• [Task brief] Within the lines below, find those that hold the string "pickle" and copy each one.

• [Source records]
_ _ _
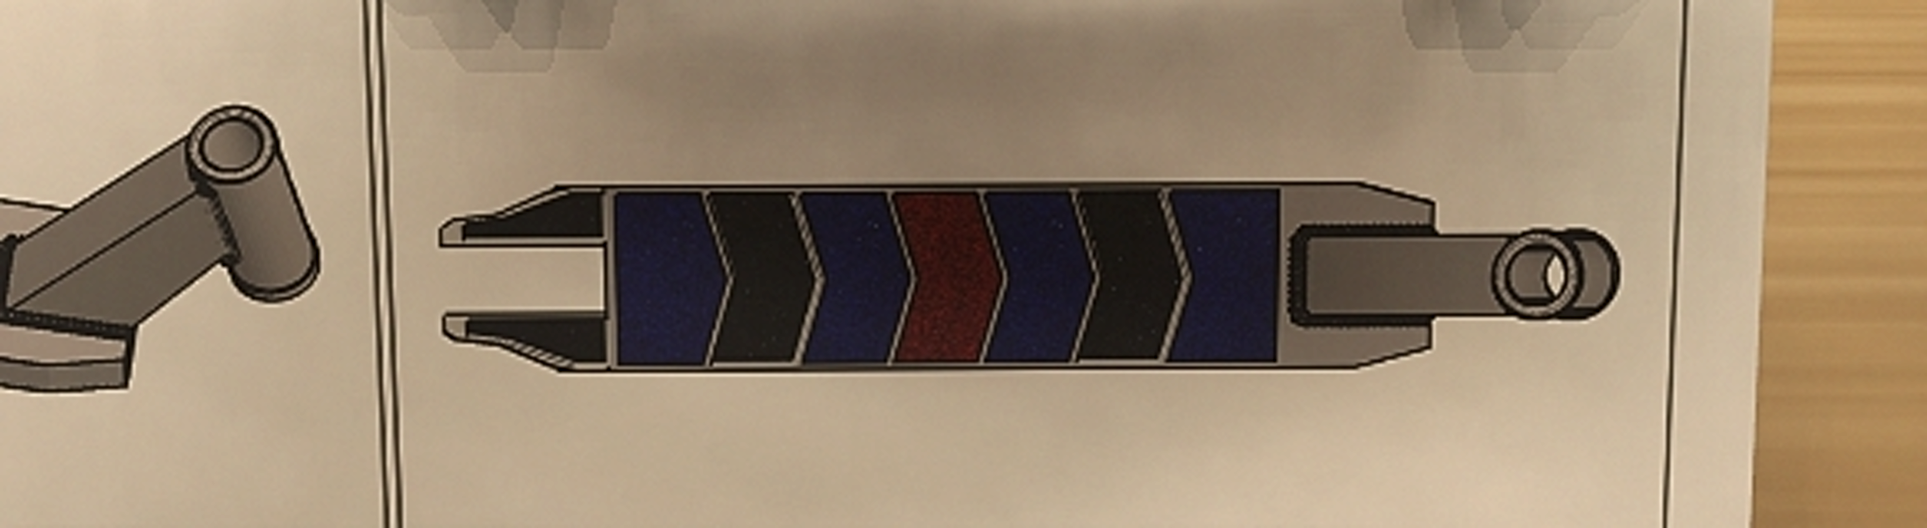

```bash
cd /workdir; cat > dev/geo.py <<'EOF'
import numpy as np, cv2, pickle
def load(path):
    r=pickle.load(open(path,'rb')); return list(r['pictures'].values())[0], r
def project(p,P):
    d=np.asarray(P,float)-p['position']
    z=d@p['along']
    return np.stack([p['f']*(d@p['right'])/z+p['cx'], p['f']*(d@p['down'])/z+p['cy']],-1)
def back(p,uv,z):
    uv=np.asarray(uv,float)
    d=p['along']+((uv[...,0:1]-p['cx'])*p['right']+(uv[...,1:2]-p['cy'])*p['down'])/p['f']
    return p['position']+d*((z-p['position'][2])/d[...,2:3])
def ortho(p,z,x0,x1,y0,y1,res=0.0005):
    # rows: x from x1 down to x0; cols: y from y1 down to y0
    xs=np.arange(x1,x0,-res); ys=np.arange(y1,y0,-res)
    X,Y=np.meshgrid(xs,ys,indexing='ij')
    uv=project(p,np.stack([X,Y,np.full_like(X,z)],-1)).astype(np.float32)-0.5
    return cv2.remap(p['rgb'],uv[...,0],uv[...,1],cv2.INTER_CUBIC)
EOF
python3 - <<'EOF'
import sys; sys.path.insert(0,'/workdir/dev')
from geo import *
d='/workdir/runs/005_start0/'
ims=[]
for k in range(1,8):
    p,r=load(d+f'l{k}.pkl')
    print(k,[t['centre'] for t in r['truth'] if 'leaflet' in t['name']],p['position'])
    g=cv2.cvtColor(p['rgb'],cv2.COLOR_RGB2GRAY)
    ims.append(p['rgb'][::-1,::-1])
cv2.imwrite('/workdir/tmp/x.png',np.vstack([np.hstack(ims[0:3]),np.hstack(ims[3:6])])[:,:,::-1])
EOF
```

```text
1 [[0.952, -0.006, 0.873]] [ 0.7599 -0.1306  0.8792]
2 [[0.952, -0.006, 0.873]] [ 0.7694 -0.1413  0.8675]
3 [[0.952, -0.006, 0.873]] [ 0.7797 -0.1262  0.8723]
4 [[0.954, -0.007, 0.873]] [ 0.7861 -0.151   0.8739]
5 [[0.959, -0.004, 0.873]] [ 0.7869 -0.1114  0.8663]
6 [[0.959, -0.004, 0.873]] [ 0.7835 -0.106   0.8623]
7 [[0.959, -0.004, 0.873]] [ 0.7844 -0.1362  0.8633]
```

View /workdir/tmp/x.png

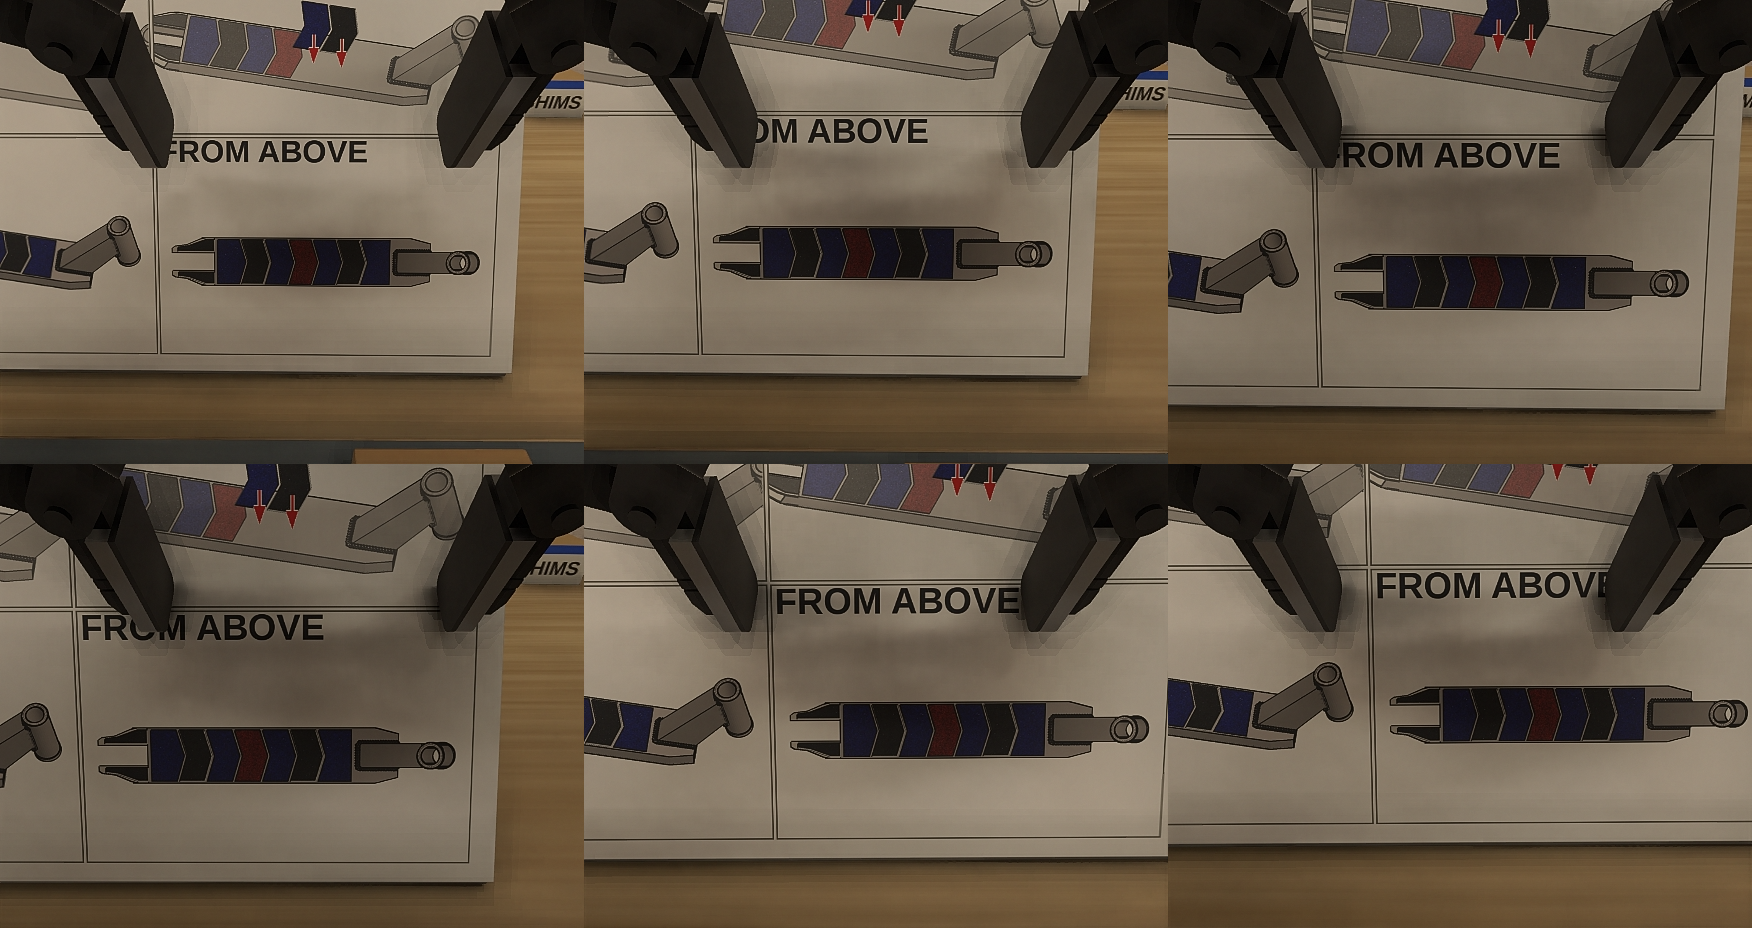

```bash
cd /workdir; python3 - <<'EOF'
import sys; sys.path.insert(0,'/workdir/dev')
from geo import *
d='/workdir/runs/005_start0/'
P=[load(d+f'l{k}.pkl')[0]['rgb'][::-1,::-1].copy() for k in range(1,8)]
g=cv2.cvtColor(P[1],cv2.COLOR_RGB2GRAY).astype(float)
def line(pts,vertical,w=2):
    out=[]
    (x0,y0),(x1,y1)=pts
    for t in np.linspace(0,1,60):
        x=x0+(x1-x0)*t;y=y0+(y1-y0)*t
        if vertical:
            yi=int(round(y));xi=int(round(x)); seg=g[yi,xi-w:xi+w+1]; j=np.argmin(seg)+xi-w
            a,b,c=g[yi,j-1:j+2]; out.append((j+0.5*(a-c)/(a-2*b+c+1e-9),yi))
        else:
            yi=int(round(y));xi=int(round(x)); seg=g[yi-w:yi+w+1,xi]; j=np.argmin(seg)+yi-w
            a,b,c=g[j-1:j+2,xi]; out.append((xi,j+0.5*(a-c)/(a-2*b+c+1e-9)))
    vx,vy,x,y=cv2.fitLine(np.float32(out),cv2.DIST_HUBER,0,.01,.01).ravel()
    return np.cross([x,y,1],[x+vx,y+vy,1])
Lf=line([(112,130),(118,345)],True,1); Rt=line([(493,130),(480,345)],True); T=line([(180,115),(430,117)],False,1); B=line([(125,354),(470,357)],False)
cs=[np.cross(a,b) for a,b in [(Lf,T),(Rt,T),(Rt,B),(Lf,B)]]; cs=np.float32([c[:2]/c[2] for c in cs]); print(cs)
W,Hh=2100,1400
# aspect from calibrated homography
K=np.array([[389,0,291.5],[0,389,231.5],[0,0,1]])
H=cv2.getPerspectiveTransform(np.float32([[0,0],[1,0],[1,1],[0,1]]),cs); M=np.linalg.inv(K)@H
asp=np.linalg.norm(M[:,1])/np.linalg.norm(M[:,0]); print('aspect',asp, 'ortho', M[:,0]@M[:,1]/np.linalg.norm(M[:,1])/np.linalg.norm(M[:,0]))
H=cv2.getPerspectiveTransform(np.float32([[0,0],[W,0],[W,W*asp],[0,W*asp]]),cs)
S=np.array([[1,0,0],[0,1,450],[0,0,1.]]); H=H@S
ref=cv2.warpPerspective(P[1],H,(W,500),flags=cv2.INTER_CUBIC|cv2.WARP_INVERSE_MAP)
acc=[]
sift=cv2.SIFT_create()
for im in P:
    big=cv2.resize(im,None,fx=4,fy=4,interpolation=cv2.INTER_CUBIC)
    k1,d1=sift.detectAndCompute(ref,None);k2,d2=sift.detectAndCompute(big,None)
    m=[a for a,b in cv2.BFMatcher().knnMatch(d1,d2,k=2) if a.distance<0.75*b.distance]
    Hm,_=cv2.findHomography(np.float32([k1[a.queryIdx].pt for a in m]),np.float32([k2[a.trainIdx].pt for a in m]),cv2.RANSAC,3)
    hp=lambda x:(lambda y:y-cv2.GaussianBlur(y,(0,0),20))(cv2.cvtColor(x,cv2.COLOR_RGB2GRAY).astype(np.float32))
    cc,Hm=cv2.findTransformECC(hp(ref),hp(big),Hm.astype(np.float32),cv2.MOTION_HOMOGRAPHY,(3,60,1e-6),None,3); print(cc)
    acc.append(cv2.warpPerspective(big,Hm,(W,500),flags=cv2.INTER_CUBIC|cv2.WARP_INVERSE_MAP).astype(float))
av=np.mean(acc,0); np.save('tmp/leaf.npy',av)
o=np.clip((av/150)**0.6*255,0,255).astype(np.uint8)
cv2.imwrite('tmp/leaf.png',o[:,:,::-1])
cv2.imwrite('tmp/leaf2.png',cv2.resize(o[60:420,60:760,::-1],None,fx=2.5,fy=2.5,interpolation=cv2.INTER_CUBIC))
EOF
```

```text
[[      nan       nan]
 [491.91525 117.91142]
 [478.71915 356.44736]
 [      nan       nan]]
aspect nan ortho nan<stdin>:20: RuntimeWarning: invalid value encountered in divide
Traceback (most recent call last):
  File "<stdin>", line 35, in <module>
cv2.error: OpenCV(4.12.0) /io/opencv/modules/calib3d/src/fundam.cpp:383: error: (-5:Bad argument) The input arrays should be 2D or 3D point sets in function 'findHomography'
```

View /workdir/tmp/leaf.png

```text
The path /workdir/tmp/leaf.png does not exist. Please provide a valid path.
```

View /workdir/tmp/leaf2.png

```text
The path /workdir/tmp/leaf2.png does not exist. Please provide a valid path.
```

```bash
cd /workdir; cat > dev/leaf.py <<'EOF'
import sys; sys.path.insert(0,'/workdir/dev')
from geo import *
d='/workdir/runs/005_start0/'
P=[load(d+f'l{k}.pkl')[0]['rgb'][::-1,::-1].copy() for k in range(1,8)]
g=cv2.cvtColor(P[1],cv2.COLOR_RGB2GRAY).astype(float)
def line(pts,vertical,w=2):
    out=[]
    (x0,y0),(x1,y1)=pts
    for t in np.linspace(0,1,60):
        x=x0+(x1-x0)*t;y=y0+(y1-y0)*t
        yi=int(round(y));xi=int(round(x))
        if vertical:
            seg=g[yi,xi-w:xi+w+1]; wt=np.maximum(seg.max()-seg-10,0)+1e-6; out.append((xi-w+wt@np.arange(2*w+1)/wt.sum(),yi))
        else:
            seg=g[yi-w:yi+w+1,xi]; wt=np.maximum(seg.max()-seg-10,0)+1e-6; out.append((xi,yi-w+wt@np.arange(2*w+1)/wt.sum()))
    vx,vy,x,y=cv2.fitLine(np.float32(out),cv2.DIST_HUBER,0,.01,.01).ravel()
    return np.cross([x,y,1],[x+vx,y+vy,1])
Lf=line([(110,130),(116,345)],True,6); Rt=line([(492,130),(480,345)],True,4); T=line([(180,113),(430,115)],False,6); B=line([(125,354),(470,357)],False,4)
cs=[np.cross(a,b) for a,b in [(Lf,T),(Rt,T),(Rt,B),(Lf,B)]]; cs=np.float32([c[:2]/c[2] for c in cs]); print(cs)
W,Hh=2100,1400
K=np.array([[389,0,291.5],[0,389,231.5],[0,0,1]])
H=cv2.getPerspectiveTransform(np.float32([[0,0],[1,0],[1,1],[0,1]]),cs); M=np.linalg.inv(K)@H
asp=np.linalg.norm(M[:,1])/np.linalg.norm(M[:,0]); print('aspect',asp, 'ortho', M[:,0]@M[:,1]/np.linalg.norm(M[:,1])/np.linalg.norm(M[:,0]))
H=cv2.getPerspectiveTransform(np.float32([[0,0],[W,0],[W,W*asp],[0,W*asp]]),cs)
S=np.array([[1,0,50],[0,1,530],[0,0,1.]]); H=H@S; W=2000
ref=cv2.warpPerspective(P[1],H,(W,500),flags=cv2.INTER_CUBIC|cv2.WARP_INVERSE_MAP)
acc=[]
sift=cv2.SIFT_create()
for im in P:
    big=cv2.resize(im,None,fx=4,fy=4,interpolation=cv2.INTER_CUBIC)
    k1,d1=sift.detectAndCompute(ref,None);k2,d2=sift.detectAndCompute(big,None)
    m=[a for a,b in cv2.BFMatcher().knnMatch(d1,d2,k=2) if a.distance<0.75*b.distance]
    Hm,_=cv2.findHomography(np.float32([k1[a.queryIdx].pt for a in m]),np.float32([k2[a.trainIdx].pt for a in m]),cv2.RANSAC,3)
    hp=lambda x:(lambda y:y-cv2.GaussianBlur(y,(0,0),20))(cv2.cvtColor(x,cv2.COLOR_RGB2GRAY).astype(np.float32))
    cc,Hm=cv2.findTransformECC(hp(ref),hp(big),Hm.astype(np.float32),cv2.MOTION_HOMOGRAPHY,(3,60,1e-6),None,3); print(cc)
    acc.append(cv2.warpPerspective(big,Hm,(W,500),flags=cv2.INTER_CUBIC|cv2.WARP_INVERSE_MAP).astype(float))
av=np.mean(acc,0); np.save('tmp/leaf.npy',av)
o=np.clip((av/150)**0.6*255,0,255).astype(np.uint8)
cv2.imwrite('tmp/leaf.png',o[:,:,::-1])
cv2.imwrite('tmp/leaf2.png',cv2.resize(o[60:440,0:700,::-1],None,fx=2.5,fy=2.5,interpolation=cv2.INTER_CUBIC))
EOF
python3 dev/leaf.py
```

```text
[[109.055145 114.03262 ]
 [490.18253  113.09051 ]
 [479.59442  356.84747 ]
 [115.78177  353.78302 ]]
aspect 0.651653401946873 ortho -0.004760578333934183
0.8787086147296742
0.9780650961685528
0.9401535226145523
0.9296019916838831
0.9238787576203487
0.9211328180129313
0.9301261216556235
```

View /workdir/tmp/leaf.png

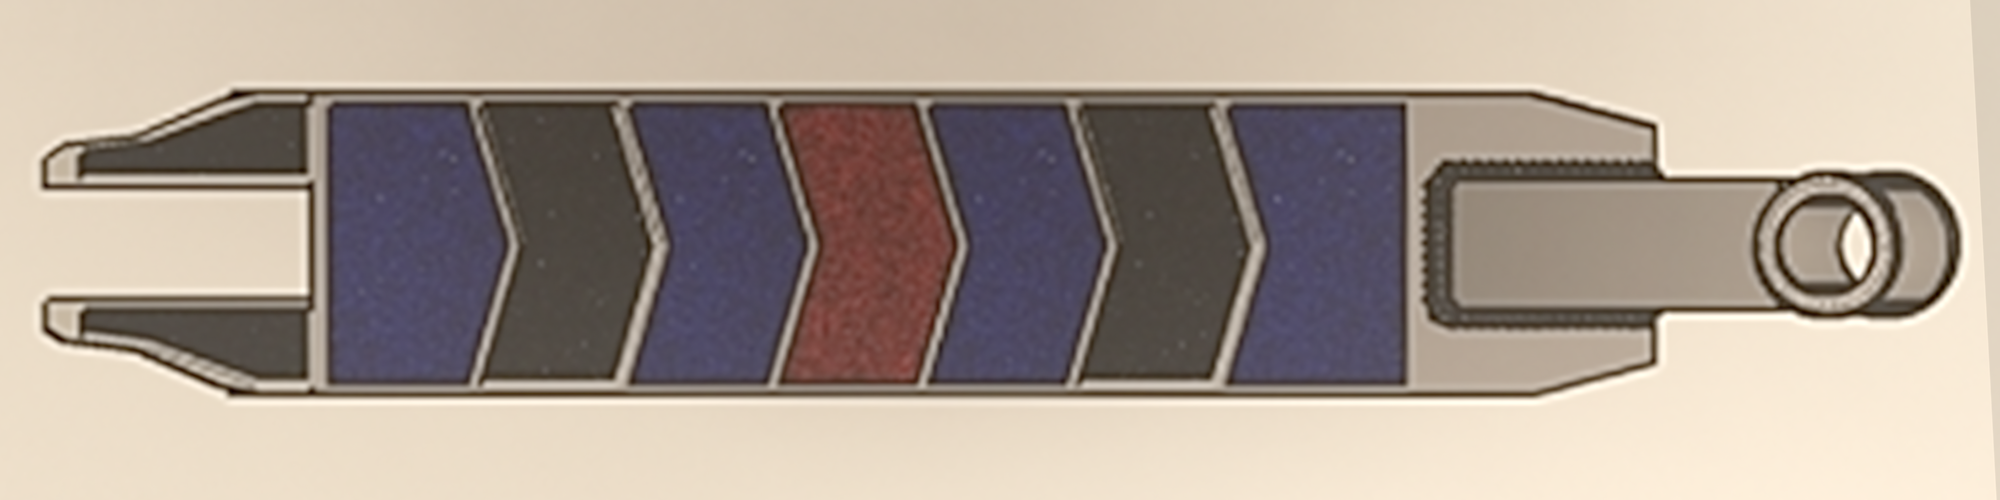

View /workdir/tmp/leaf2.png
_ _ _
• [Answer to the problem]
import numpy as np, cv2, pickle
    r=pickle.load(open(path,'rb')); return list(r['pictures'].values())[0], r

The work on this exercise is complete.